Foto: ap /herbert knosowski

Tübingen - Patienten mit chronisch idiopathischem Schwindel zeigen definitionsgemäß keine Anzeichen einer vestibulären Störung oder anderer organischer Ursachen. Psychosomatische Auslöser führen somit in den meisten Fällen die Rangliste möglicher Ursachen an.

Das "prominenteste" Konzept psychogener Schwindelformen ist der phobische Schwankschwindel. Neben psychischen Auslösern wird bei ihm auch eine fehlerhafte sensorische Wahrnehmung von Eigenbewegung als mögliche Ursache diskutiert. Tübinger Hirnforscher überprüften diese Annahme erstmals in einer Studie, konnten die Hypothese jedoch nicht bestätigen.

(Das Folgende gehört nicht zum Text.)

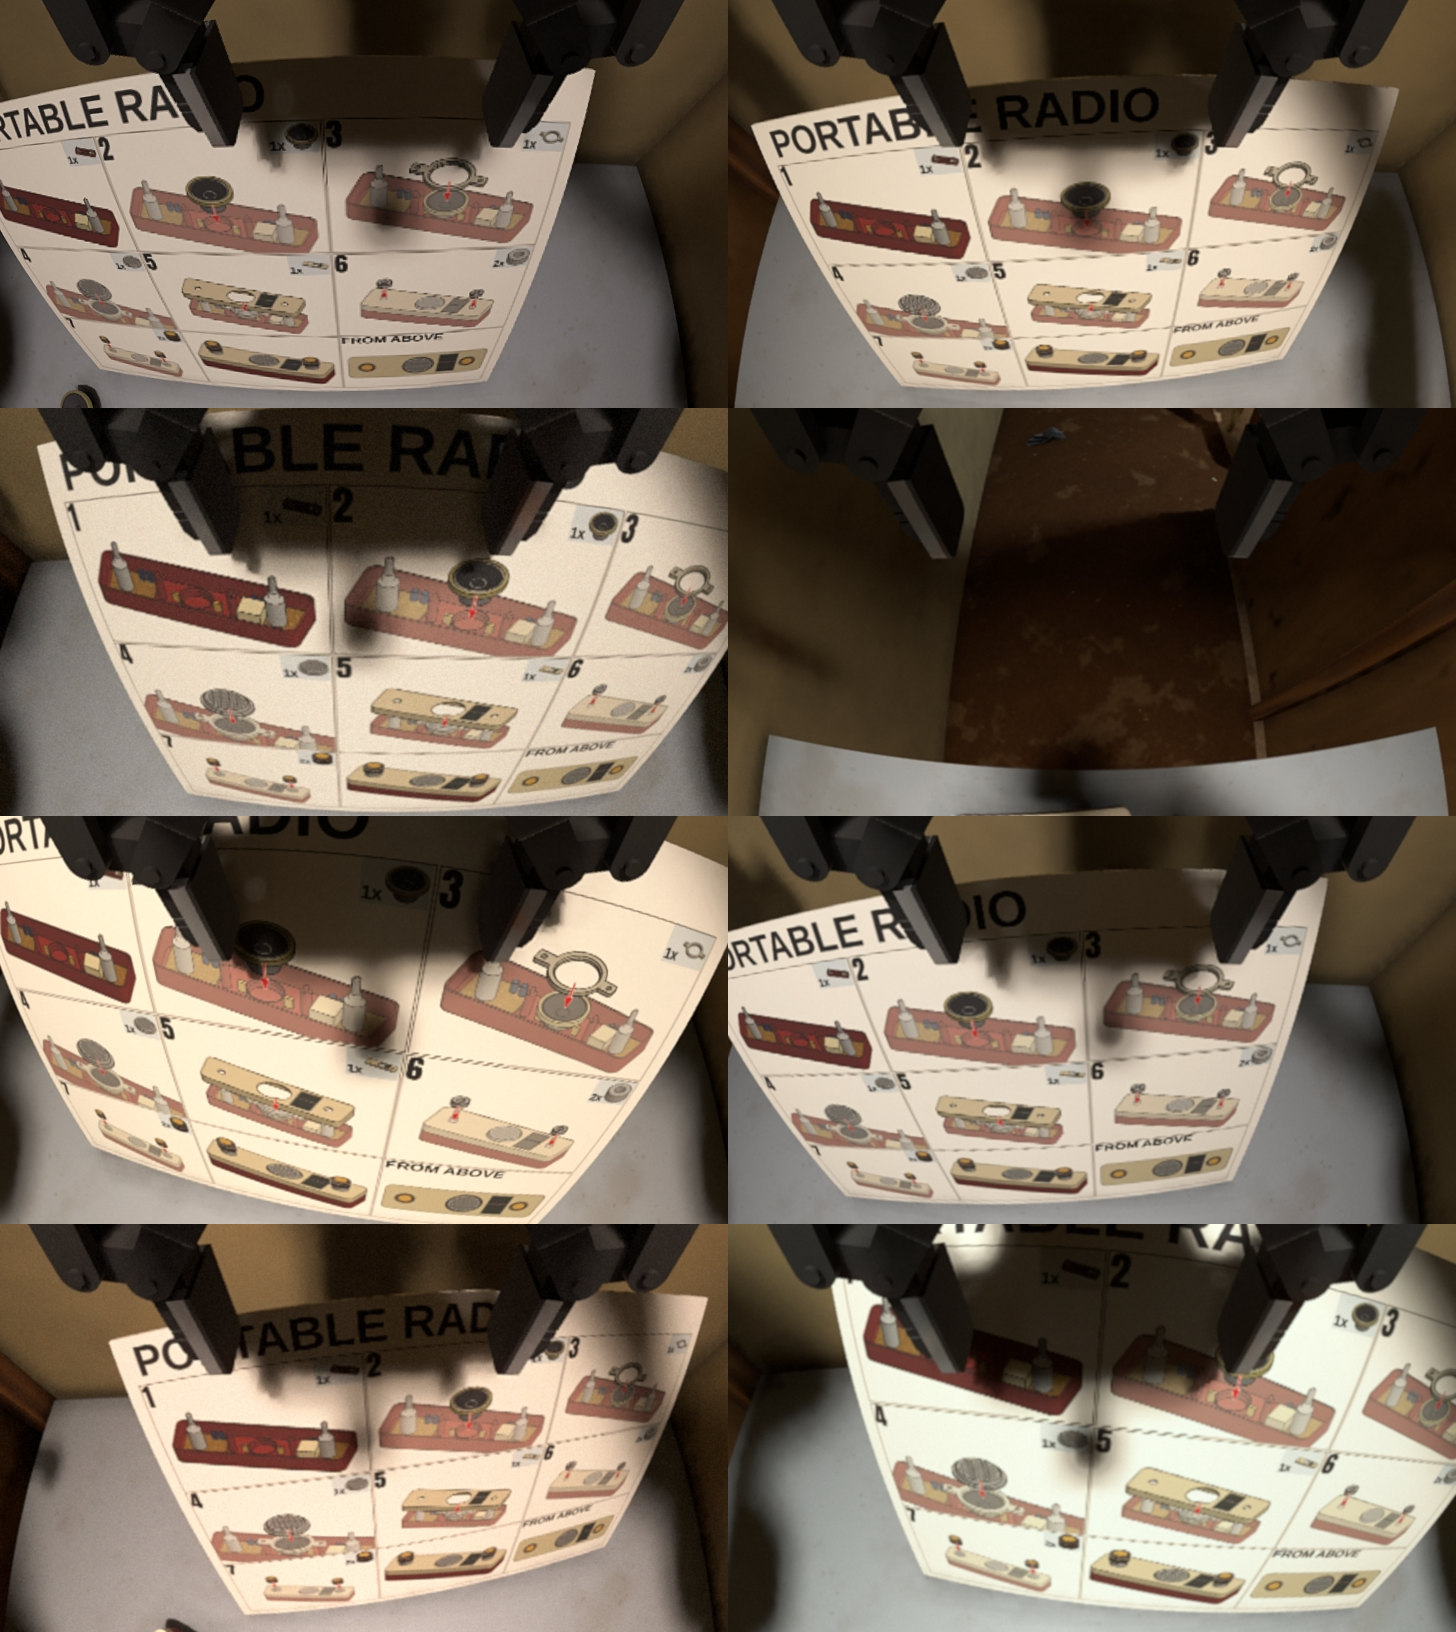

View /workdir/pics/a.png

Andauernde Bewegungsillusionen

Chronisch idiopathischer Schwindel wird häufig unter dem Begriff des phobischen Schwankschwindels beschrieben. Er ist durch einen Schwindel und das Gefühl einer Gleichgewichtsstörung charakterisiert. Typische vestibuläre Symptome wie eine eindeutig beschreibbare Drehbewegungsillusion der Umgebung oder eine objektivierbare Stand- und Gangstörung fehlen ebenso wie pathologische Befunde in der vestibulären Funktionsdiagnostik.

Der Schwindel verstärkt sich häufig bei Kopf- und Körperbewegungen und kann dabei von kurz andauernden Bewegungsillusionen begleitet sein. Dies hat vor dem Hintergrund einer multisensorischen Entstehung von Schwindel zu folgendem Erklärungsversuch geführt: Schwindelsensationen bei diesen Patienten können auf Störungen der Abstimmung zwischen erwarteten und tatsächlich eingehenden sensorischen Informationen beruhen. 

Kein Zusammenhang

Jede Bewegung seiner selbst, wie zum Beispiel das Umherschauen im Raum, führt zu selbst hervorgerufenen Veränderungen der sensorischen Eingänge. Werden diese Veränderungen vom Gehirn nicht richtig vorhergesagt, würden veränderte sensorische Eingänge als von außen hervorgerufen fehlinterpretiert. Damit könnten sie folglich zu Schwindel Anlass geben. "Mit unserer Studie konnten wir nun zeigen, dass es eben doch keinen Zusammenhang zwischen dem individuellen Schweregrad des Schwindels und einer Störung der Vorhersage von Eigenbewegung gibt, zumindest in Bezug auf langsame Augenbewegungen", sagt Neurologe Jörn Pomper am Universitätsklinikums Tübingen.

In der Tübinger Studie sagten sowohl die Patienten als auch die gesunden Probanden retinale Bildverschiebungen, induziert durch langsame Augenfolgebewegungen, in gleicher Weise voraus. Zudem zeigten sie die gleiche Anpassung ihrer Vorhersagen, entsprechend den veränderten Anforderungen des visuellen Kontexts. Eine teilweise Entkoppelung zwischen Vorhersage und wahrgenommener Eigenbewegung konnte somit nicht nachgewiesen werden. (red, derStandard.at, 21.11.2013)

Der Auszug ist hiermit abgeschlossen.